HarperCollins 384pp £13.99

It is not so long since stalking was finally designated a criminal act and taken seriously by the police and the courts. This first novel demonstrates vividly how destructive it can be. Clarissa is a university administrator who once made the dangerous mistake of going on a date with a lecturer in her department. Rafe then insists that he and Clarissa are a couple. He won’t accept that she doesn’t want him. He bombards her with unwanted gifts, follows her and anticipates her movements – he is always there. How he finds the time to be on Clarissa’s trail every hour of the day is one of the book’s unsolved mysteries.

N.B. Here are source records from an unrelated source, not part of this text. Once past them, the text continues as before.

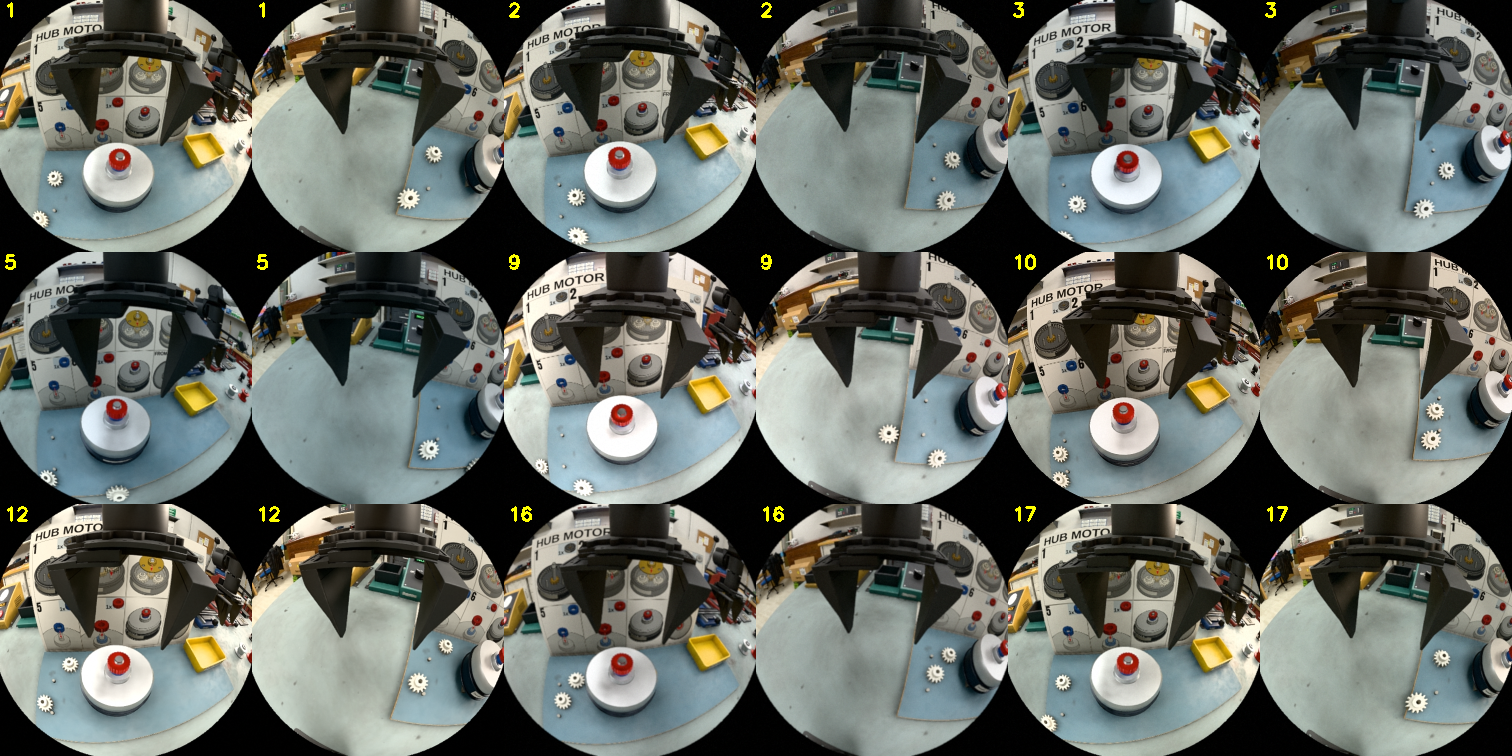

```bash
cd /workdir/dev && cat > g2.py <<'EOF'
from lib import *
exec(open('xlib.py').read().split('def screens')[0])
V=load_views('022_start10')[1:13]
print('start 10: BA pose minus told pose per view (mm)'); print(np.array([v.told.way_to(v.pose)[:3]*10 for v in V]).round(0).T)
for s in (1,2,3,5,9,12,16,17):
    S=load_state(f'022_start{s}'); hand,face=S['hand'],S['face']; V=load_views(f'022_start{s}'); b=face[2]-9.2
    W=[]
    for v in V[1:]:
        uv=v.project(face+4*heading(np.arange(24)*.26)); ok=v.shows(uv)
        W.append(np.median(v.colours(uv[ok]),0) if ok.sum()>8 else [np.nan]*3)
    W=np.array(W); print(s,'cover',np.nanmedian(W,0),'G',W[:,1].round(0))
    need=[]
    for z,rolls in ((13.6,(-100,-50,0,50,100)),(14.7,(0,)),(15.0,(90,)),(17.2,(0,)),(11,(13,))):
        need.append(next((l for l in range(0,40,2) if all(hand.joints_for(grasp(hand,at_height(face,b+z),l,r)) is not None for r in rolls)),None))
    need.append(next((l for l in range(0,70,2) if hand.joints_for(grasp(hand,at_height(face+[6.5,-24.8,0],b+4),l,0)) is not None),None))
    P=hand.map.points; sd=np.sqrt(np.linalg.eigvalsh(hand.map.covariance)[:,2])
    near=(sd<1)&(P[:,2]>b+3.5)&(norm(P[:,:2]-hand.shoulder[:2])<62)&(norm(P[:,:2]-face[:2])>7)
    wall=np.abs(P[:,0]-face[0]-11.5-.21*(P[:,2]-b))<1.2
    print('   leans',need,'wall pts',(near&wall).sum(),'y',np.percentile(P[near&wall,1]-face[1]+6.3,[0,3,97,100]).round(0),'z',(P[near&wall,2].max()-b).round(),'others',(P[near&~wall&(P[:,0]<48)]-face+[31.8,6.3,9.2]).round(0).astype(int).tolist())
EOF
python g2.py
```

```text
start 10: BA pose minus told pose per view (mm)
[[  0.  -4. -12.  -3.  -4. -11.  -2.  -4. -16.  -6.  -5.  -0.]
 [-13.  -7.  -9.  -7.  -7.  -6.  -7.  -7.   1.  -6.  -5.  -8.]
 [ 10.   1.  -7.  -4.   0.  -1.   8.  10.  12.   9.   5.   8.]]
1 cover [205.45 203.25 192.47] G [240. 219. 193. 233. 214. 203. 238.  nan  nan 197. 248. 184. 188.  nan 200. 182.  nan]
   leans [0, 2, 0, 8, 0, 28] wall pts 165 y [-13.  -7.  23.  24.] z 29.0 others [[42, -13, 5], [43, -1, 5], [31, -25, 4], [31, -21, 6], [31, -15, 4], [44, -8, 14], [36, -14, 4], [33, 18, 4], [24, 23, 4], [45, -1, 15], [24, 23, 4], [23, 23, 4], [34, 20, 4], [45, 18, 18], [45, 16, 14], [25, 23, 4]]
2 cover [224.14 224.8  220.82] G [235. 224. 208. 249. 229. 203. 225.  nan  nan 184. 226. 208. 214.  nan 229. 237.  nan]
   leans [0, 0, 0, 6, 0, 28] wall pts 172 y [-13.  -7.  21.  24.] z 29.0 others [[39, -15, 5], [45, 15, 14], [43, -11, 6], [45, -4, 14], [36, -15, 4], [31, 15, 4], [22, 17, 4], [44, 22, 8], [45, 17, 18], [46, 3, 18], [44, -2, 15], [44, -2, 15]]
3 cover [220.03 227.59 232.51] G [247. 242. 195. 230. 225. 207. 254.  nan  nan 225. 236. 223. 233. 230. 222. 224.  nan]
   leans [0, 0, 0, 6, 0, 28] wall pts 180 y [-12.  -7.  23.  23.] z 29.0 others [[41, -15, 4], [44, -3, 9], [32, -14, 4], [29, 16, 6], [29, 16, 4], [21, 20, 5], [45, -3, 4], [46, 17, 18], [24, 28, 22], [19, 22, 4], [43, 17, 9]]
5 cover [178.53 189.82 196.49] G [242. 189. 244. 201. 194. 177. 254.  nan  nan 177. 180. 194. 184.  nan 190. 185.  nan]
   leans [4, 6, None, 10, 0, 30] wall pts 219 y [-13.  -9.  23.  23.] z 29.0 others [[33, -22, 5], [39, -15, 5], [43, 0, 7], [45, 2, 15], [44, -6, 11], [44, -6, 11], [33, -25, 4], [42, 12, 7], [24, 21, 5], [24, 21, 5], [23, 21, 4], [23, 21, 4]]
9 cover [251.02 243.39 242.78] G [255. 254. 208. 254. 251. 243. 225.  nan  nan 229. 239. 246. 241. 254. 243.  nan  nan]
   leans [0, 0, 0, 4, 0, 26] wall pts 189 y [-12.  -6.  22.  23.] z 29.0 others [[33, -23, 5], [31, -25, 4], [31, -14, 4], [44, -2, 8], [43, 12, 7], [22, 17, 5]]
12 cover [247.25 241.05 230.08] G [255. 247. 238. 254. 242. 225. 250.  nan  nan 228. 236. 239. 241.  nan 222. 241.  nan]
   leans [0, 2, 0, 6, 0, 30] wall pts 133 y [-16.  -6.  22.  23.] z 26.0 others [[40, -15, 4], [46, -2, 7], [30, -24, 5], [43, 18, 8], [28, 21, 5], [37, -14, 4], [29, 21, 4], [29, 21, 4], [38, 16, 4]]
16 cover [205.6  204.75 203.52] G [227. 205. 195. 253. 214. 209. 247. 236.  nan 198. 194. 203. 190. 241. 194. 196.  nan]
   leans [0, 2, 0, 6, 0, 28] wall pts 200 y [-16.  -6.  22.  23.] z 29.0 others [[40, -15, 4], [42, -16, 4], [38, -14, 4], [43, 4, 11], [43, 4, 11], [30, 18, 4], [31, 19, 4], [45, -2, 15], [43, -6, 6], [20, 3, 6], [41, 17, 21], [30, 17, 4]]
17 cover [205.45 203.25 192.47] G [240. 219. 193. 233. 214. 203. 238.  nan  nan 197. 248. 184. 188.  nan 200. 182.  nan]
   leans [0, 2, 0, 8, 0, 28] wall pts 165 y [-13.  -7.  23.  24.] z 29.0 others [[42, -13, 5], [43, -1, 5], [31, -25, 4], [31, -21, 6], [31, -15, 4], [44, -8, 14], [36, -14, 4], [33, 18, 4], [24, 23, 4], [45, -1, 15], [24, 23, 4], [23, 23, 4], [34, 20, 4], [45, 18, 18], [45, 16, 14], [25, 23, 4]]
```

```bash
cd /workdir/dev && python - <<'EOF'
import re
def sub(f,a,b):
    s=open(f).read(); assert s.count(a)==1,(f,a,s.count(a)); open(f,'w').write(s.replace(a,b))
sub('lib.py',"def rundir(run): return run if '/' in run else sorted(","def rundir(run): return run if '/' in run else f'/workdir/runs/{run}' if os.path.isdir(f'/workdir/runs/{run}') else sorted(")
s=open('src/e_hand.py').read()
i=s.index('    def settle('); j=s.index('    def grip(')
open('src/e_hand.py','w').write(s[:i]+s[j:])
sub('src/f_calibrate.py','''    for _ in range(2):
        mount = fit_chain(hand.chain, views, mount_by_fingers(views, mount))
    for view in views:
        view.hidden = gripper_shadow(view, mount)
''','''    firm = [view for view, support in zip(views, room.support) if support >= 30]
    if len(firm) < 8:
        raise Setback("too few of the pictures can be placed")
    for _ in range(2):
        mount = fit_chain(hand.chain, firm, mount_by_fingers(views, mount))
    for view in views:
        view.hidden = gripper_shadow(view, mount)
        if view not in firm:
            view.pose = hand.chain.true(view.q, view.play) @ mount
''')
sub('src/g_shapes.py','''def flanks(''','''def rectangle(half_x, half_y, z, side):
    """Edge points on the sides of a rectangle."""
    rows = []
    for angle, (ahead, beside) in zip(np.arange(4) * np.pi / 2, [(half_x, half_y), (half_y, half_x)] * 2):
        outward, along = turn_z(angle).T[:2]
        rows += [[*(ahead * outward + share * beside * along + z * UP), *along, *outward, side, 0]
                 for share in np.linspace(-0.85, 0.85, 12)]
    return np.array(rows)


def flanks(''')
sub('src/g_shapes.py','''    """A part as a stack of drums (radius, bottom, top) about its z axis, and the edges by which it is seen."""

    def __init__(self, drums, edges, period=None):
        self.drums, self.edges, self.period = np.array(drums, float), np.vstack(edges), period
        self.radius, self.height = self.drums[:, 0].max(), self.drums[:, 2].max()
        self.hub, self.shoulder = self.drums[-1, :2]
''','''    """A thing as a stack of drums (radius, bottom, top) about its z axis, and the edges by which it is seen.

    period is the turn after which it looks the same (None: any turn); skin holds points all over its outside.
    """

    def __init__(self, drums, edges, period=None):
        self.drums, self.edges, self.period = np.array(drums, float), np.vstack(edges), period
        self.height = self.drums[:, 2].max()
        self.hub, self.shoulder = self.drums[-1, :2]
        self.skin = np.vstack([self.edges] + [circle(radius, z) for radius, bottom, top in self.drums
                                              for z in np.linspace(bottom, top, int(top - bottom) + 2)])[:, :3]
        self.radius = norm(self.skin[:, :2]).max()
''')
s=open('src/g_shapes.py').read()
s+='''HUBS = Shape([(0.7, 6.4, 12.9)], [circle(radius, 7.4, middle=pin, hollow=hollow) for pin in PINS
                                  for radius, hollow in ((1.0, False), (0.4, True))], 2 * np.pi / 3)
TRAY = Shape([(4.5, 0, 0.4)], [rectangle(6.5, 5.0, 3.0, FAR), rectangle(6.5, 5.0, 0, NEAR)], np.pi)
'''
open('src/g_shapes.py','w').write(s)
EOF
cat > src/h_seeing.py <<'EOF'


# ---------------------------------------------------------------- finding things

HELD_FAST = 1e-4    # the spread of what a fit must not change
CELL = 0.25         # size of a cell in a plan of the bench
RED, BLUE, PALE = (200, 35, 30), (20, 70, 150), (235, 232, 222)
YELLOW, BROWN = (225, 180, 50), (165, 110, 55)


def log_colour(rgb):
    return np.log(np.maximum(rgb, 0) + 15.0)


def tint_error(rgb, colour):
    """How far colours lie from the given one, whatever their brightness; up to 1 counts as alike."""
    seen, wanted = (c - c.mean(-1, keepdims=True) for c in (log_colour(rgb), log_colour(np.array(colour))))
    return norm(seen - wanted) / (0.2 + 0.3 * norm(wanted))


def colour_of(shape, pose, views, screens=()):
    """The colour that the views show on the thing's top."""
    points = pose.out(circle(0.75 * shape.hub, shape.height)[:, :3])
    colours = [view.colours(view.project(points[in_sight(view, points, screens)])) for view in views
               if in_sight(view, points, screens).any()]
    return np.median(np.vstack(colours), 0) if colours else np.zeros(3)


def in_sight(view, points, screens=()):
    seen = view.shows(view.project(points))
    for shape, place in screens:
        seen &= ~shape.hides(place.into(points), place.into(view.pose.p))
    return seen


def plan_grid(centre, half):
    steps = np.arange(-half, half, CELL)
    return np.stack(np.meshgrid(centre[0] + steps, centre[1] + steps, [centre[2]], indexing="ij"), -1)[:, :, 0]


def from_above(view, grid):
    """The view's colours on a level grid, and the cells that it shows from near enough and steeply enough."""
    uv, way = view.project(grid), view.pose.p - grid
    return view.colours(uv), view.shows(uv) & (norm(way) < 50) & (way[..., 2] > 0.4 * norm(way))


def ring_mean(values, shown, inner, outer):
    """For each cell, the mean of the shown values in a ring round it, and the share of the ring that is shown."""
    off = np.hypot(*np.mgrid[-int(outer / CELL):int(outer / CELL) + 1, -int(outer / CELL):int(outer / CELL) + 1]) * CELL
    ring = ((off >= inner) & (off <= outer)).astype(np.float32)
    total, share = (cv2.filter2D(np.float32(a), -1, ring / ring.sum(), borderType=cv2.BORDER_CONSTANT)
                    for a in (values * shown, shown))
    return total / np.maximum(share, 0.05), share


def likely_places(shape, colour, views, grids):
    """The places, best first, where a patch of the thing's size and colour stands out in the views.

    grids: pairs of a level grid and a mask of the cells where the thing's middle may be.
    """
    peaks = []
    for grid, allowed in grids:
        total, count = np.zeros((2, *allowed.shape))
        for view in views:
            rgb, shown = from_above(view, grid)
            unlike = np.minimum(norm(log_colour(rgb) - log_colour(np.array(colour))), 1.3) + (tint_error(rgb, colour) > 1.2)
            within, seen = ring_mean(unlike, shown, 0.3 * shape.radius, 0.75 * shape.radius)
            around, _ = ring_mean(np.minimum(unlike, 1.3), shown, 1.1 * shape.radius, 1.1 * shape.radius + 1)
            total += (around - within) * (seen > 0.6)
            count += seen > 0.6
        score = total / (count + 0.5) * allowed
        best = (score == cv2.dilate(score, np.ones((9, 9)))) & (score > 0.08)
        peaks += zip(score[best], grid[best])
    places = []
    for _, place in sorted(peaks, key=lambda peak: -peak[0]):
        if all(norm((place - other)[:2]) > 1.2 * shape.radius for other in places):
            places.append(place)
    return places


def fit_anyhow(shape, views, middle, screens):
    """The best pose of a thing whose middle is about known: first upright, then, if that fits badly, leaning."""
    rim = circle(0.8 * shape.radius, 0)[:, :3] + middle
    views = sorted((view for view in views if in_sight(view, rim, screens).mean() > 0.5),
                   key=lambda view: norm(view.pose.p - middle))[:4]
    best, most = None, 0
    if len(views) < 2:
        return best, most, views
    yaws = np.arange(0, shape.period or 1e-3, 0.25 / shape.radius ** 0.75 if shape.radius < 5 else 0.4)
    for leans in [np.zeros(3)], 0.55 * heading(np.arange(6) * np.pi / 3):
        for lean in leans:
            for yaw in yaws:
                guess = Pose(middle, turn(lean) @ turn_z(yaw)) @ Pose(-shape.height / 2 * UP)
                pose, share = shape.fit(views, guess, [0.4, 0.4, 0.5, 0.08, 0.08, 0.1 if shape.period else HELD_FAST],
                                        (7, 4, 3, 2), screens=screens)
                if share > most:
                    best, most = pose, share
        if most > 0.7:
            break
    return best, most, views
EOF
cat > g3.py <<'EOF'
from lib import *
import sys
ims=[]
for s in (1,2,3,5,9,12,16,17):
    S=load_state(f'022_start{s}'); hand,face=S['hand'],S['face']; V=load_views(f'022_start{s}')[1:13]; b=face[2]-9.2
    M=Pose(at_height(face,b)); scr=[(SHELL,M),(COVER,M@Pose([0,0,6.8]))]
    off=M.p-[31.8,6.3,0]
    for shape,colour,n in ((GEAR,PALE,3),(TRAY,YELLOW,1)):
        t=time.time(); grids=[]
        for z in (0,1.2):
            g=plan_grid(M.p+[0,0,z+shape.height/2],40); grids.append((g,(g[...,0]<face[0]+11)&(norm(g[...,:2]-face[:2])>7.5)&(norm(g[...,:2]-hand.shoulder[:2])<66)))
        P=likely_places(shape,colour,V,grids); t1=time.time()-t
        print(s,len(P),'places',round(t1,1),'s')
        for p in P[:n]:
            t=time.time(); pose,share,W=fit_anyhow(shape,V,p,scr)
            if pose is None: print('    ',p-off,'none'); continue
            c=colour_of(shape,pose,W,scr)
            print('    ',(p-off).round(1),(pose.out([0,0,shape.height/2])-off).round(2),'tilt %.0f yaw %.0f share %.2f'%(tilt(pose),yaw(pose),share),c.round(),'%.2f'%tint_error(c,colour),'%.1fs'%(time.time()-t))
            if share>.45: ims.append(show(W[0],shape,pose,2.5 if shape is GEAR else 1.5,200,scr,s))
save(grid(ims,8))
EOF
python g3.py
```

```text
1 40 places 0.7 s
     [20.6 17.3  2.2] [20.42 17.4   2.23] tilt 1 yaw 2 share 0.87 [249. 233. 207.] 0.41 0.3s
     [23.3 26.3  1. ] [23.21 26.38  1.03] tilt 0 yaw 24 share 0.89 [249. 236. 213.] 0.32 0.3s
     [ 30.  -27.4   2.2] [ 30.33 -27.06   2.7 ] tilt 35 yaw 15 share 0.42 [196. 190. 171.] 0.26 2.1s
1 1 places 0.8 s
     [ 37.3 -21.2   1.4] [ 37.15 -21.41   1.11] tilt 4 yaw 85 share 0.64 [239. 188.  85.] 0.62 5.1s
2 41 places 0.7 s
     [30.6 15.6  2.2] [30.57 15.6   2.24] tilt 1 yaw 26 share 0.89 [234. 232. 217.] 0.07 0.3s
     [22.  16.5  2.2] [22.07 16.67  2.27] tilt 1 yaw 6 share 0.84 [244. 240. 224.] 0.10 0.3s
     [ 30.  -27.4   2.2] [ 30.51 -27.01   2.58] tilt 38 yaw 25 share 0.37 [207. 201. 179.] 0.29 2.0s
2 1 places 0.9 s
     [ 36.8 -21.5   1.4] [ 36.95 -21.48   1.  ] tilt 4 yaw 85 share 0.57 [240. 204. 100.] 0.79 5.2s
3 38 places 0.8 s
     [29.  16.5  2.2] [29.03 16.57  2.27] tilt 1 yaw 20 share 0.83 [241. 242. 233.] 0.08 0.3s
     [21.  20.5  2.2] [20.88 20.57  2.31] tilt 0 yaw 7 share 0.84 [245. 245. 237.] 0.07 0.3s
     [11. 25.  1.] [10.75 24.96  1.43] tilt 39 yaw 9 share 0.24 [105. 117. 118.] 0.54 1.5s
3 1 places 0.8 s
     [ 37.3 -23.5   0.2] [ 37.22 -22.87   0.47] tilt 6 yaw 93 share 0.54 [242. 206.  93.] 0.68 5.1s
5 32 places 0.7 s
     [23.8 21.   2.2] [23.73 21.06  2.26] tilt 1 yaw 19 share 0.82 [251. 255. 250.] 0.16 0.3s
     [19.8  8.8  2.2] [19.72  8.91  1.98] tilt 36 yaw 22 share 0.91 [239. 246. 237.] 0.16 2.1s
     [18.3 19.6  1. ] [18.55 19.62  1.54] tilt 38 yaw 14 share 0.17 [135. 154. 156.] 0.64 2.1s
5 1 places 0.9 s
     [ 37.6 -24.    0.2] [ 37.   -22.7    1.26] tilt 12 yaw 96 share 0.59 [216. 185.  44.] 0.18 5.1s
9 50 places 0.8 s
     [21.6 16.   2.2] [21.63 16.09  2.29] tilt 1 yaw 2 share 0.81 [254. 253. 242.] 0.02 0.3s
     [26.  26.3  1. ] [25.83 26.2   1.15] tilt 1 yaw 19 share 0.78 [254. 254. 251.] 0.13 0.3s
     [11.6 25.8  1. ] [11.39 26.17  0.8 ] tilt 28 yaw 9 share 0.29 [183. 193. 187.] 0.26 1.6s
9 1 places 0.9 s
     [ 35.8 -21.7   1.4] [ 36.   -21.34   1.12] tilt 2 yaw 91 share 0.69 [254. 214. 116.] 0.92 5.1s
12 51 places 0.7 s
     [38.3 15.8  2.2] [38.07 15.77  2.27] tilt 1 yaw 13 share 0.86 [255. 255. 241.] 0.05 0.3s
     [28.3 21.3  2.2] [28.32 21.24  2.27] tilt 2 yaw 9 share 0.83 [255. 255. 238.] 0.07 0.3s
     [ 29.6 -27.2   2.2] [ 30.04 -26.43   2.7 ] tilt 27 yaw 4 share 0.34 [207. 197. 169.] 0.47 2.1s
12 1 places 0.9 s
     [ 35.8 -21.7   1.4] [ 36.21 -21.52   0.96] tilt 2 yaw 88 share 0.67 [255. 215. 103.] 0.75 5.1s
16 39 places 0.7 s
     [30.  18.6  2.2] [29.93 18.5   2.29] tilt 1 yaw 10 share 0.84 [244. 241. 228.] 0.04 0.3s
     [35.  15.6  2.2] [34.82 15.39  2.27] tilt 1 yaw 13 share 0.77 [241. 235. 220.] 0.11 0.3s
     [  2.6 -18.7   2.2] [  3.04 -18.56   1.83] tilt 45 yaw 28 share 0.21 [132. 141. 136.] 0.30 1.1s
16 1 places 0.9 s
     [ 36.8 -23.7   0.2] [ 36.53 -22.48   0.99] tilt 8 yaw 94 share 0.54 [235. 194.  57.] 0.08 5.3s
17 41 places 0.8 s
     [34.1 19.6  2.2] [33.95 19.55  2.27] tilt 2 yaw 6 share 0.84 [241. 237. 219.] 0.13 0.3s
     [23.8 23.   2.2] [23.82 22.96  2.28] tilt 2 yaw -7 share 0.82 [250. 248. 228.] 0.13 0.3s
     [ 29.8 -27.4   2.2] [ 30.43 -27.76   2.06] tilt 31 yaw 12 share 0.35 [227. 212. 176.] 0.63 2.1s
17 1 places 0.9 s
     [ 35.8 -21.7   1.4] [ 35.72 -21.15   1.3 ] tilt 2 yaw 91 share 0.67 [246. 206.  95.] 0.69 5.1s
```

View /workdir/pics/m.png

It is when she starts jury service on a case which unpleasantly parallels her own situation that Clarissa begins to fight back. She begins a diary, keeps every scrap of evidence and tries desperately to live her own life. This is a gripping tale, well written and cleverly plotted, which should be pressed on anyone who still doubts that unwanted adoration is not a compliment but a menace.

Someone Else’s Skin

By Sarah Hilary

Headline 416pp £13.99

If your stepbrother were imprisoned for the vicious murder of your parents, would you choose to work as a police officer? Detective Inspector Marnie Rome – secretive, brilliant and haunted by a whole host of demons – has done just that. In this book she is about to interview a resident in a women’s shelter when she finds one of the women’s husbands lying on the floor, stabbed to death. In this excellent novel readers will learn a good deal about these shelters and why we need them; and that one can escape personal terrors only by confronting them.

Gallowglass

By Gordon Ferris

Corvus 384pp £7.99

This is the final volume of a quartet set in postwar Glasgow featuring Douglas Brodie, much-decorated war hero, much-reviled local crime reporter and much-suspected vigilante. Brodie agrees to deliver the ransom money that will free an important banker from his kidnappers’ hands, but it all goes wrong and Brodie finds himself being arrested by his enemies in the police force and charged with murder. To the rescue comes a motley crew of his advocate girlfriend, a fisherman, a criminal accountant and a more conventional Galahad in the shape of a secret agent. To escape the gallows Brodie fakes his own death and is sprung from prison in a coffin. This is much more of a romp than the earlier books, but it’s one with dark patches.

Mr Campion’s Farewell

By Mike Ripley

Severn House 288pp £19.99

When Margery Allingham died, her widower, Pip Youngman Carter, took to writing books in her name. Now the veteran crime writer Mike Ripley has picked up the baton, completing an unfinished manuscript started by Pip in his own name. Welcome back to the great detective Albert Campion, now old but still sharp, and to his wife, Lady Amanda Fitton, famous and sharper; and welcome also to a typically Allingham-esque Suffolk village full of peculiar, sinister and nutty people. Enjoy.